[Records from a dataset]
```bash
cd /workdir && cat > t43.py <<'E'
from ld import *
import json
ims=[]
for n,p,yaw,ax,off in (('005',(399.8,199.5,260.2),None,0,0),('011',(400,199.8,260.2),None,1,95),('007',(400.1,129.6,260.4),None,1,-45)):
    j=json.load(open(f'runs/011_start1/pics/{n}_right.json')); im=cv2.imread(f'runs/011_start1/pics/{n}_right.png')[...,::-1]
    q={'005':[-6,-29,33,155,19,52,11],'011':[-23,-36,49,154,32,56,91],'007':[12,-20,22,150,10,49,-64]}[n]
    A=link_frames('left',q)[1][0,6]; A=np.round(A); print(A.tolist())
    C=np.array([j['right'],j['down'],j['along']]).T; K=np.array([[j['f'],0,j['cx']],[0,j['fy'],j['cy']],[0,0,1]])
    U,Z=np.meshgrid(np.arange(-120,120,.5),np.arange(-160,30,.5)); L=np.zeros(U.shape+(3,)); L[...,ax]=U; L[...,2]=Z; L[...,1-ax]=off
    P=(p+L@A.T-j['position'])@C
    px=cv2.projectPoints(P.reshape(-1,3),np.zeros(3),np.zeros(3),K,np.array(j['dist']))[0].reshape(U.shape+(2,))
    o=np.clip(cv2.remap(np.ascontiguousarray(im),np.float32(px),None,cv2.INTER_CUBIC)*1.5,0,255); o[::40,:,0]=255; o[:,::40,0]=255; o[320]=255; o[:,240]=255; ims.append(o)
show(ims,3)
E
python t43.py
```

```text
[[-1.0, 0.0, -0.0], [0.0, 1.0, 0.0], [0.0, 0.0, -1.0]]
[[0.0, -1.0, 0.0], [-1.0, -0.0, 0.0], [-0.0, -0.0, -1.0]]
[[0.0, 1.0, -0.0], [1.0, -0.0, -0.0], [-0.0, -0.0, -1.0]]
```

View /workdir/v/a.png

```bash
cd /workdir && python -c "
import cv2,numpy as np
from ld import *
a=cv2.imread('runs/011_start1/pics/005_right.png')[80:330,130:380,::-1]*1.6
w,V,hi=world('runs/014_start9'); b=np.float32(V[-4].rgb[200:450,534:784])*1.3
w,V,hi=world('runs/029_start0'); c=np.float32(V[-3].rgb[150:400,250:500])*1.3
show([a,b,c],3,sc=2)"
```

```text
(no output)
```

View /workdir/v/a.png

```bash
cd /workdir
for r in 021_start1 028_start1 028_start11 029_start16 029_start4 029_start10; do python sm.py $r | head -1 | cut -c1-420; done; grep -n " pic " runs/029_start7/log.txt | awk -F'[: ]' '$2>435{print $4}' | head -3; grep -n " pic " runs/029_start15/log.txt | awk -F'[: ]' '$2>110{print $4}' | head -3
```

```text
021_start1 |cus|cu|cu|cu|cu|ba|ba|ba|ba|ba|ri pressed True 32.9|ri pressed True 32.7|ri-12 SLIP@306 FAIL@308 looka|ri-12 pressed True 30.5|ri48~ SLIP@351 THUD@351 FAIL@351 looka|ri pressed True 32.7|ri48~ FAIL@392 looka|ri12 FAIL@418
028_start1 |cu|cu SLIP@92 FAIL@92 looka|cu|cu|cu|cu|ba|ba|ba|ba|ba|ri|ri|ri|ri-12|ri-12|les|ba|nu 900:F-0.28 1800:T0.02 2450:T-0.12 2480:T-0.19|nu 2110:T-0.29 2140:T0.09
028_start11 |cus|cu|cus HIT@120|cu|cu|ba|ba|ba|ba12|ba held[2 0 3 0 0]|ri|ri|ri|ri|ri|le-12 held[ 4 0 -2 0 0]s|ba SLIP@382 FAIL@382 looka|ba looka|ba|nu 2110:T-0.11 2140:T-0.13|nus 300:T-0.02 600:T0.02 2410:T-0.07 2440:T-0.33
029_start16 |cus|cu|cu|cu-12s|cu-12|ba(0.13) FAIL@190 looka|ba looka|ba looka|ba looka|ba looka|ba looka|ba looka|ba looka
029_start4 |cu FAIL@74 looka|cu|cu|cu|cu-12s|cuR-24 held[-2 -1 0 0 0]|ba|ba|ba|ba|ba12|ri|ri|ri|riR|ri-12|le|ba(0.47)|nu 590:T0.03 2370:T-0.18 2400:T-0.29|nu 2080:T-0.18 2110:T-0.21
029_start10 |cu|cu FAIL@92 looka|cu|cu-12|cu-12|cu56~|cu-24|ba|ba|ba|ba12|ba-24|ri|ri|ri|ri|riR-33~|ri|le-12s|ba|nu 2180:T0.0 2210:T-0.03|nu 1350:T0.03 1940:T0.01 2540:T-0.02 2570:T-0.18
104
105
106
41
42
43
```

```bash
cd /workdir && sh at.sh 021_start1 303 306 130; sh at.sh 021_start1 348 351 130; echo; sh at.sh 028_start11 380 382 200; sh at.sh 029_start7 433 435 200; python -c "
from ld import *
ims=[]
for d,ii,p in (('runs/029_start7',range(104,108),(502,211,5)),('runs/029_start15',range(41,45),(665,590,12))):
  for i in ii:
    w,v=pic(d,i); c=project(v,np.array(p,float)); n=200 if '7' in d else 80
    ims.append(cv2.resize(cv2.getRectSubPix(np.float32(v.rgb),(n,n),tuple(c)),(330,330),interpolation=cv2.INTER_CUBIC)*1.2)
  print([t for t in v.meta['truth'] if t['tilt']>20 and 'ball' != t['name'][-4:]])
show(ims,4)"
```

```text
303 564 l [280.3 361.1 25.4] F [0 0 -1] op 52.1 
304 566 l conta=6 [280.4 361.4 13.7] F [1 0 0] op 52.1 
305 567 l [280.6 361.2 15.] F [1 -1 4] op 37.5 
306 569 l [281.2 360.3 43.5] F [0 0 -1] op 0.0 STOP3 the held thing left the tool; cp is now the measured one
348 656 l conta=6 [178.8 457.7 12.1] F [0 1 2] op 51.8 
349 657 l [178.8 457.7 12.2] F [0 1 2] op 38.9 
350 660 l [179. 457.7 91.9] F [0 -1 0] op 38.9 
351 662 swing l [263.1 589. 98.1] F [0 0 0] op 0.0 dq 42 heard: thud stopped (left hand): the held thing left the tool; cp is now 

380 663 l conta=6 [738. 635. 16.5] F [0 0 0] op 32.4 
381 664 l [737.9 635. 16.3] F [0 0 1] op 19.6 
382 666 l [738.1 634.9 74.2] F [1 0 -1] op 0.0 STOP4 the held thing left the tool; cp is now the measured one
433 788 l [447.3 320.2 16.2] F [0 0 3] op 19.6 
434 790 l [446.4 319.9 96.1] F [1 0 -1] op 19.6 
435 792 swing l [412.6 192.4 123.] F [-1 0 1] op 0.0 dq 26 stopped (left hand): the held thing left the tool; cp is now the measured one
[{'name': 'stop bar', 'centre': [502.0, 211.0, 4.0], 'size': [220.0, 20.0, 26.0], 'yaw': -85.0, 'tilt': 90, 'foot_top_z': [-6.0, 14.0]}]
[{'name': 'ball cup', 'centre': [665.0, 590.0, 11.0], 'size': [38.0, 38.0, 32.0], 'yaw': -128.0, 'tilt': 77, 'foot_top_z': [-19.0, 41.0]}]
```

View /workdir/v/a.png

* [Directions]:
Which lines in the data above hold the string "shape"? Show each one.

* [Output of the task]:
    U,Z=np.meshgrid(np.arange(-120,120,.5),np.arange(-160,30,.5)); L=np.zeros(U.shape+(3,)); L[...,ax]=U; L[...,2]=Z; L[...,1-ax]=off
    px=cv2.projectPoints(P.reshape(-1,3),np.zeros(3),np.zeros(3),K,np.array(j['dist']))[0].reshape(U.shape+(2,))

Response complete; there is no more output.